La mejor manera de contribuir a que no pase nada es exigir un todo lleno de humo. El último artículo de John Ackerman en La Jornada es un buen ejemplo de lo anterior. Para que se produzca la vacante anhelada en el Poder Ejecutivo “lo único que tendría que ocurrir es que el ocupante de Los Pinos simplemente no se presente a trabajar”. Una vez que el presidente actúe como burócrata en San Lunes, el pueblo tomará el poder y construirá “una nueva nación en que los cargos públicos se ocupan por sorteo, las riquezas nacionales se reparten de manera igualitaria, la seguridad pública está a cargo de los mismos pueblos y la corrupción es una vaga memoria de oscuros tiempos pasados.” Y así de fácil… igual que aquella luminosa mañana de octubre de 1917 cuando Kerenski no se presentó a trabajar.

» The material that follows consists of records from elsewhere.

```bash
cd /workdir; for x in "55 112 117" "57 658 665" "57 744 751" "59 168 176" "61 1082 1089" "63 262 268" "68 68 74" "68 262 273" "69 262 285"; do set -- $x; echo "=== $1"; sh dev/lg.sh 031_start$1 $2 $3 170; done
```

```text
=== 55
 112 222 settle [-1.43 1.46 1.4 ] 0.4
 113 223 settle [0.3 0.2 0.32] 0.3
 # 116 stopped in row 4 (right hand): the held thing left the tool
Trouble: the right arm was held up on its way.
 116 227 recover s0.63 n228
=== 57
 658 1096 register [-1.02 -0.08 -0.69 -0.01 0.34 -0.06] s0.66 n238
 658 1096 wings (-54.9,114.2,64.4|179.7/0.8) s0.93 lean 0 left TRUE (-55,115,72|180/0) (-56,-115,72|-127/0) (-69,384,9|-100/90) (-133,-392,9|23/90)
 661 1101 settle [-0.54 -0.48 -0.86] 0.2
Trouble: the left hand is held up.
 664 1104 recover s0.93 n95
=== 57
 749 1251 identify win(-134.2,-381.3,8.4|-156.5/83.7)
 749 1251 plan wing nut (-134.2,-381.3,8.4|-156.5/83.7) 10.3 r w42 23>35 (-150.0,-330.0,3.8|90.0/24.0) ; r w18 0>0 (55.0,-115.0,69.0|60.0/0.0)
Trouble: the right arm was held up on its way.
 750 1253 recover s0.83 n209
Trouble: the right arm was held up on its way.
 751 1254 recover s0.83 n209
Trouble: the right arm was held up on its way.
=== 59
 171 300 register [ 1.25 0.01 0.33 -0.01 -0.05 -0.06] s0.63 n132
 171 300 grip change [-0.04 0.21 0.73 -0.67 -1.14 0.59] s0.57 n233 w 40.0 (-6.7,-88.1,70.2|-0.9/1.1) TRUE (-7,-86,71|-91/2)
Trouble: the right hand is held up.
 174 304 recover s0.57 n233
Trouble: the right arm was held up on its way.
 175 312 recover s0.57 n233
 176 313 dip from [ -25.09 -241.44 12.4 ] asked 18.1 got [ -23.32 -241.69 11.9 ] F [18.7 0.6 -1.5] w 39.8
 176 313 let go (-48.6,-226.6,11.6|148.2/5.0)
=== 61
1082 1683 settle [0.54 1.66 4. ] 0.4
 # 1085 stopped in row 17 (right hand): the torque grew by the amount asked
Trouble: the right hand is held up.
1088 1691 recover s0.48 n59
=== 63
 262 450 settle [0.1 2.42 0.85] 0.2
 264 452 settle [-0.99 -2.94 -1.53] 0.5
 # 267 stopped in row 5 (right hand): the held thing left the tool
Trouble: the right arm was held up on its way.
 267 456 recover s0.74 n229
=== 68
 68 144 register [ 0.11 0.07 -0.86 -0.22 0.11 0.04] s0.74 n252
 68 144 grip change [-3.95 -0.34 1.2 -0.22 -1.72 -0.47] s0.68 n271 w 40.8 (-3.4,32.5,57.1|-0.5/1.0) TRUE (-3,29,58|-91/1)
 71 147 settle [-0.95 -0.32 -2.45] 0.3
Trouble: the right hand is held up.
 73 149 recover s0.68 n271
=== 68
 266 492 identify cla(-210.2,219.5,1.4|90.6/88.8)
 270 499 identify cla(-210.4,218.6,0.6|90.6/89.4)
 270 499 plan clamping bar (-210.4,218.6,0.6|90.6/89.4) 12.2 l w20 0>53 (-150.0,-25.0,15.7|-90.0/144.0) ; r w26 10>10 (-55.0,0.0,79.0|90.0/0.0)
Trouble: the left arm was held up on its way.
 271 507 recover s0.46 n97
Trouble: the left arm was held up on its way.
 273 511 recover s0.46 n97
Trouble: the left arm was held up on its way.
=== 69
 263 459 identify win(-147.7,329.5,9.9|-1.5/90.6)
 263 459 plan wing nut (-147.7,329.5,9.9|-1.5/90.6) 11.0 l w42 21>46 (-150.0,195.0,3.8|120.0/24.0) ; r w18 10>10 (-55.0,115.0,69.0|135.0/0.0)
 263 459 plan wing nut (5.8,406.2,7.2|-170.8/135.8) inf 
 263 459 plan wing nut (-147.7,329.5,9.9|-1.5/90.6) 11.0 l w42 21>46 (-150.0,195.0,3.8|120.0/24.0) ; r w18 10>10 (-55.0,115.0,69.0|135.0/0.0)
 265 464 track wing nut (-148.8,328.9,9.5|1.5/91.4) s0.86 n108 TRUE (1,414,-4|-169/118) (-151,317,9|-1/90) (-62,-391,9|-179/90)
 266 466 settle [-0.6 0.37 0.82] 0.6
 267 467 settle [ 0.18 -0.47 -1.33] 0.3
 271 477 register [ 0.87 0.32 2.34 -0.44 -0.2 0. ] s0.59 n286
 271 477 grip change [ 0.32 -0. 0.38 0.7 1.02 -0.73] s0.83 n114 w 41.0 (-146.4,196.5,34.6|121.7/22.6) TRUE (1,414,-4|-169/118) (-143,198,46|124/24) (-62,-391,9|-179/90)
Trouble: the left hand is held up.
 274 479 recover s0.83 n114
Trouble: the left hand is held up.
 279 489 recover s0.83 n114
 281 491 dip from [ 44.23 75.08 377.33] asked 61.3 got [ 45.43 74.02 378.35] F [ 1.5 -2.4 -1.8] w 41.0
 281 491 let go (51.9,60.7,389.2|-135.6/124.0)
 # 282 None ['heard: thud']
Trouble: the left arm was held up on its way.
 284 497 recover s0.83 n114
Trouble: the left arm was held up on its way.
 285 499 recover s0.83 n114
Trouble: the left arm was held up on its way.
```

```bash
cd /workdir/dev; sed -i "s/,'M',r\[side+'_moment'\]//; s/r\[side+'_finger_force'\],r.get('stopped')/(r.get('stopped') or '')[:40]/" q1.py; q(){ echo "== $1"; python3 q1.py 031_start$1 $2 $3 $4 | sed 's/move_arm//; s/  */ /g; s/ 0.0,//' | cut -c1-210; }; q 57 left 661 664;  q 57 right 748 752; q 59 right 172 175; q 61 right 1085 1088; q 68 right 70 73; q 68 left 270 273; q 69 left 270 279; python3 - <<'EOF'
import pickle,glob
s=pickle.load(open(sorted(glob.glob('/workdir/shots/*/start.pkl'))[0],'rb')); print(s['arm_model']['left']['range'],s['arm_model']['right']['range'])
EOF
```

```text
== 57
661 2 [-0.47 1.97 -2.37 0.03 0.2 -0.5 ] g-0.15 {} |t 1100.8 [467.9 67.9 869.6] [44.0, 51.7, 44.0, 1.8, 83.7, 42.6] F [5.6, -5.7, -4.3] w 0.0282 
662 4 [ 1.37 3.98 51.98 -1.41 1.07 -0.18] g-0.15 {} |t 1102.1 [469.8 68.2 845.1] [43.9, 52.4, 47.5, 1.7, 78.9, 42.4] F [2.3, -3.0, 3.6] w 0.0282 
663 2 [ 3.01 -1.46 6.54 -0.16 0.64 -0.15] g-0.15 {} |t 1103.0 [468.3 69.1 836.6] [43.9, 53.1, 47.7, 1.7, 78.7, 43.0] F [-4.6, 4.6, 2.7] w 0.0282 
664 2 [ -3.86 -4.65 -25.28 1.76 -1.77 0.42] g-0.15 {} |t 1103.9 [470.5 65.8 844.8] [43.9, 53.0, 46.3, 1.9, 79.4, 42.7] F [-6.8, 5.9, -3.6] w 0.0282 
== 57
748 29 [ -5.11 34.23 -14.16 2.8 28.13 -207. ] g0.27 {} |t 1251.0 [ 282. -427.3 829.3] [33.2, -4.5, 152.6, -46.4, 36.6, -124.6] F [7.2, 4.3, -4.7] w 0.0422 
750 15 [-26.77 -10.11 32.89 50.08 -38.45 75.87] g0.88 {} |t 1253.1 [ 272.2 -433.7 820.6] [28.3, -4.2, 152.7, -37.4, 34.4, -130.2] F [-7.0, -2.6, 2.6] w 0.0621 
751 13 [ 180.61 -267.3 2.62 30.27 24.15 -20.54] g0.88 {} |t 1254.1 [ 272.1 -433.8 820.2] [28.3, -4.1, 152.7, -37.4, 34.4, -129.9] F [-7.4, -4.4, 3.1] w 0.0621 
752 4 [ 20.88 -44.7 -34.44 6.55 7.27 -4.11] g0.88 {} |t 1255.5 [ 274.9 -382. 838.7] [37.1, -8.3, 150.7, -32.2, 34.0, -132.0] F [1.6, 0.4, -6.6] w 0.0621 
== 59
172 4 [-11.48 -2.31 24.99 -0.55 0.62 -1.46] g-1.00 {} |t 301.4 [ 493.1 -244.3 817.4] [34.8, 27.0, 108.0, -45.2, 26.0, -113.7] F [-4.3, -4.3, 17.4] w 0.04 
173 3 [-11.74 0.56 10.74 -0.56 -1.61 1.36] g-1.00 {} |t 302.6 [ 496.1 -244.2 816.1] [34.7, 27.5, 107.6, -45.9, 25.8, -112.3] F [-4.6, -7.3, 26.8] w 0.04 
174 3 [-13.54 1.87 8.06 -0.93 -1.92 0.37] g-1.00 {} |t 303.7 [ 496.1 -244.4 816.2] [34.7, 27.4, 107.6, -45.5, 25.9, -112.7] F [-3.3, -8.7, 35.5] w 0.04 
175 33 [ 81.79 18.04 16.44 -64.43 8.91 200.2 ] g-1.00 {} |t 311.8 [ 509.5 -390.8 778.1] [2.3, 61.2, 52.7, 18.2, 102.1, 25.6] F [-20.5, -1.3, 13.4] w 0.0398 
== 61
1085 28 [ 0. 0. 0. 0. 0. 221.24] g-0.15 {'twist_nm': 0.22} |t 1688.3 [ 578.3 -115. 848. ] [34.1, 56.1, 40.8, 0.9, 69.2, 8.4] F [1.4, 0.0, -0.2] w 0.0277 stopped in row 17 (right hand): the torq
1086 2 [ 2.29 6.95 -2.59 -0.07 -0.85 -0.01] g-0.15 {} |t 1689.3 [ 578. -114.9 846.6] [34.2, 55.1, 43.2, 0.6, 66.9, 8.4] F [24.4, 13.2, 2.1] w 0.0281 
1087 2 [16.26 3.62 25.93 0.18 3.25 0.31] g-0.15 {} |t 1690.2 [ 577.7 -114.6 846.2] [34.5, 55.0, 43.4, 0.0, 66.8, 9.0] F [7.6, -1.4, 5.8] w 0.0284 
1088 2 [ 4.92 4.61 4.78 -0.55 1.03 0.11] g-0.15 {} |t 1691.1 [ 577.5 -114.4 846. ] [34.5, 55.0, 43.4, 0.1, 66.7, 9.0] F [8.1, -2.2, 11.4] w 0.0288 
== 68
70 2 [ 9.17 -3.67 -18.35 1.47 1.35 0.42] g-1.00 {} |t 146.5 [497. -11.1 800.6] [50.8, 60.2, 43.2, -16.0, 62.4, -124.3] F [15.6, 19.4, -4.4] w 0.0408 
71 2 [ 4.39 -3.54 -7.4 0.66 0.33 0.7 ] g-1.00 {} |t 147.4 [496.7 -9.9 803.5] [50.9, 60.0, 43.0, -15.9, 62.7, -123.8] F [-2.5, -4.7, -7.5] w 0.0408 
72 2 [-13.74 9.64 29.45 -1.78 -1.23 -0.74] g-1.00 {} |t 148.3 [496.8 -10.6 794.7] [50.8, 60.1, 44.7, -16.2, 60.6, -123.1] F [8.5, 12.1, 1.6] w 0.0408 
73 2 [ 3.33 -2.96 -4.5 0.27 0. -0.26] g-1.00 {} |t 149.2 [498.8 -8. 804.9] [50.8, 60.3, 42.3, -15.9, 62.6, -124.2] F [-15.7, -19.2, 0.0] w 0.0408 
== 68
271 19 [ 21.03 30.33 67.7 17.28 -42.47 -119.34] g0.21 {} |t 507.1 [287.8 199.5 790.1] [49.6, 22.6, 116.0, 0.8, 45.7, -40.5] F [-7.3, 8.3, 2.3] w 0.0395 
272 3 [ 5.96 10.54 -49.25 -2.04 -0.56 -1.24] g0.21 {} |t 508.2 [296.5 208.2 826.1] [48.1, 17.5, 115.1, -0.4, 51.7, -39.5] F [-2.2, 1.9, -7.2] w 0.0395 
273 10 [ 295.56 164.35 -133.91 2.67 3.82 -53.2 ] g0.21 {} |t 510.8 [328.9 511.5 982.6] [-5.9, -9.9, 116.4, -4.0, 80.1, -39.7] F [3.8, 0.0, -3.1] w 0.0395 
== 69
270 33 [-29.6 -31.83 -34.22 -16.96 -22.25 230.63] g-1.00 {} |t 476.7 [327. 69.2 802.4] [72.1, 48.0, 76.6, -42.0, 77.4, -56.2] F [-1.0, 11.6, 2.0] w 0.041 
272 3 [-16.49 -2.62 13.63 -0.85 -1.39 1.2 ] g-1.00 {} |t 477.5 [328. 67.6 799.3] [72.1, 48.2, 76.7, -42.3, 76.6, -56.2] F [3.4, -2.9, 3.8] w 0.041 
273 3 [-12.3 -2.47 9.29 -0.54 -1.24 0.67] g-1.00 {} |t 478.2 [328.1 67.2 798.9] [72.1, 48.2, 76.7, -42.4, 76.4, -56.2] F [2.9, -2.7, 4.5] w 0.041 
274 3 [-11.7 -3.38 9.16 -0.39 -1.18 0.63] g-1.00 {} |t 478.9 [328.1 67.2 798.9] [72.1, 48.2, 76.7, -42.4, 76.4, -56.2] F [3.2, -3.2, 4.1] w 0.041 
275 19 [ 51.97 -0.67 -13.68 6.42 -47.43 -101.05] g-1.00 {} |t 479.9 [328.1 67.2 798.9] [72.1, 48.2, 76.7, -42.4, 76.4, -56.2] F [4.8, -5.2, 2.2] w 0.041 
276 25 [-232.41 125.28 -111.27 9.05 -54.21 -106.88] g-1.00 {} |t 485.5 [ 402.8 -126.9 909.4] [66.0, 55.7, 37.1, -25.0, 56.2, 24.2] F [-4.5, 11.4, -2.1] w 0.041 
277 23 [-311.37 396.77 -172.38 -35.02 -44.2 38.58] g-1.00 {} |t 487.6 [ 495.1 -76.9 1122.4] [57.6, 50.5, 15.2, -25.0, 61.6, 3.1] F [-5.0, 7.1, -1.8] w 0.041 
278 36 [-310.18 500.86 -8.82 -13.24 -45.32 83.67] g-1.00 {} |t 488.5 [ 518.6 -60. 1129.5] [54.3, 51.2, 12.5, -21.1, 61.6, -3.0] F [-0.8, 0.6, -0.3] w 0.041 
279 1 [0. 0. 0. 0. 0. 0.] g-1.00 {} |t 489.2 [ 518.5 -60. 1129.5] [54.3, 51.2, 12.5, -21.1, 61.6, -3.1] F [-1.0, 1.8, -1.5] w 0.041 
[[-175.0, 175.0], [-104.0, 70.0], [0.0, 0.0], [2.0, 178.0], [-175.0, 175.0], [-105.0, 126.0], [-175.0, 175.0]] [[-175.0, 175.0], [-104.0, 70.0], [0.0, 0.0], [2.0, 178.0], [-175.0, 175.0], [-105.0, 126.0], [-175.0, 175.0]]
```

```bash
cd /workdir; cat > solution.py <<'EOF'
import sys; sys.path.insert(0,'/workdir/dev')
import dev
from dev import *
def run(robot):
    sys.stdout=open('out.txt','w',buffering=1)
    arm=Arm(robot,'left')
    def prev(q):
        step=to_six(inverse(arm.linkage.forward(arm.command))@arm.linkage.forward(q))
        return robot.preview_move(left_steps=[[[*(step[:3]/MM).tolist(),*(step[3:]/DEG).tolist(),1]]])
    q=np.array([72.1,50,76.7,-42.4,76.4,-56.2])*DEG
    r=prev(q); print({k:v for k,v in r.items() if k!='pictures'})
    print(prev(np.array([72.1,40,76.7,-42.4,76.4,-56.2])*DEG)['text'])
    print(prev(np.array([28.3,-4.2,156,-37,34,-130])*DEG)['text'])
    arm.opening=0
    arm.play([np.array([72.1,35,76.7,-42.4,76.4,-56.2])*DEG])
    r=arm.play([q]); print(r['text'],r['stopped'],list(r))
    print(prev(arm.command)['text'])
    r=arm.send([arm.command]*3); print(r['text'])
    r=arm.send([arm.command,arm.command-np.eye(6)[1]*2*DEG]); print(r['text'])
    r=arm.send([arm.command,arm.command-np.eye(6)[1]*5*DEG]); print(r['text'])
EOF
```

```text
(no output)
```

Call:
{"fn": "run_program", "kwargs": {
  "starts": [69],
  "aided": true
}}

Para contrarrestar la posibilidad de que triunfe la estrategia continuista y auto deslegitimadora de la presidencia, lo primero que habría que hacer es empezar a hablar claro. ¿Qué queremos? A quienes afirman que la renuncia del presidente no resuelve nada, habría que preguntarles cómo imaginan los siguientes cuatro años de una gestión manchada tan indeleblemente por el conflicto de interés. A quienes demandan una refundación completa de la institucionalidad mexicana con base en la ciudadanización de la política, valdría la pena pedirles que ahonden en las características de la propuesta constituyente. Los que, como un servidor, pensamos que la crisis de legitimidad del Estado en su conjunto y las grandes movilizaciones sociales son una oportunidad dorada para avanzar en organización autónoma y horizontal en la sociedad civil, liberando espacios de interacción de la tutela del Estado, debemos aclarar cómo se puede plantear esa idea en el marco de un tejido social profundamente lacerado por la inseguridad pública.

Y a los apologistas de la toma del poder hay que exigirles que hablen claro sobre posibles caminos y costos sociales para llegar al objetivo. Es su deber revelar con exactitud a qué distancia se encuentran de las consecuencias de sus planteamientos. No es lo mismo un joven normalista que plantea transformaciones revolucionarias desde una realidad cotidiana de marginación, criminalización y riesgo inminente, que un académico que lo hace desde en una estancia en el extranjero con cargo al erario público. Se puede debatir con leninistas contemporáneos, pero es difícil respetar a quienes pretenden ser Lenin sin regresar de Finlandia.

 


* Traduzco del inglés en la versión de Žižek, Revolution at the Gates, Verso 2002.